The development stays in a minor till it begins to modulate to B♭ major of the secondary theme, the most magical moment when it shifts to C major. The violin and cello are playing in unison while the piano is doing triplet arpeggios. The recapitulation has two parts as well and it is much shorter. In the first part, it only takes around 43 measures to reach the dominant pedal.
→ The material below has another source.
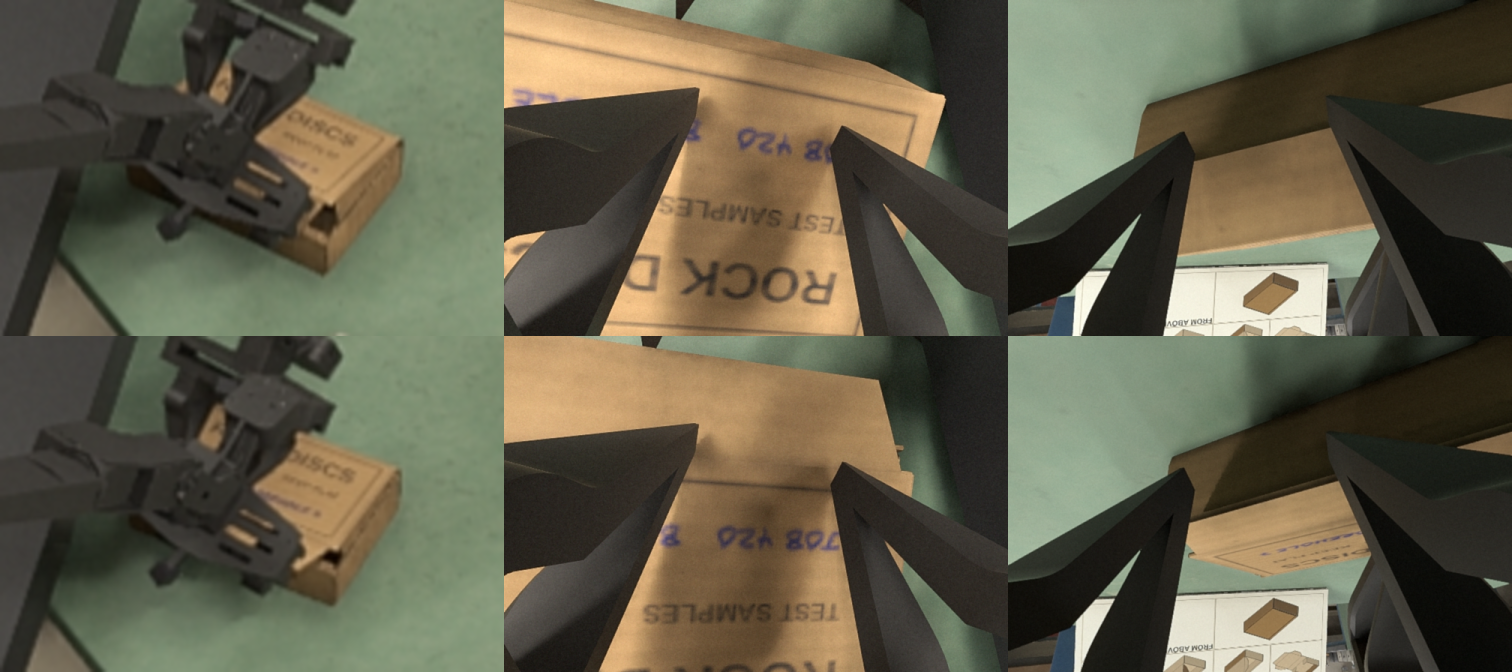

The second part, closes with a perfect authentic cadence in d minor and a 38-bars of coda (marked as assai animato).

===II. Andante con moto tranquillo===
The piano introduces the second movement, with the eight-bar melody in the right hand and the accompaniment divided between the hands, as in a number of Mendelssohn's Songs without Words. Below this, the bass line in the piano moves methodically, carefully balancing with the accompaniment and the melody. After the piano plays the main theme, the violin repeats it with a counterpoint played on the cello.

===III. Scherzo. Leggiero e vivace===
The short and light scherzo is essentially in sonata form. As in the second movement, the main theme is first played on the piano, which then reduces itself to fragmentary accompaniment almost immediately. The rhythmic motif of the main theme is present throughout the movement, except in the more lyrical central section, whose theme resembles material from the first movement.

===IV. Finale. Allegro assai appassionato===
After Hiller gave Mendelssohn his advice, the finale was the most revised movement and unsurprisingly has a busy piano part. Various keyboard techniques are called upon in the movement, from close chords to sweeping arpeggios and chromatic octaves. The cantabile moments provide a refreshing contrast. The trio finishes with a shift to D major shortly before the end.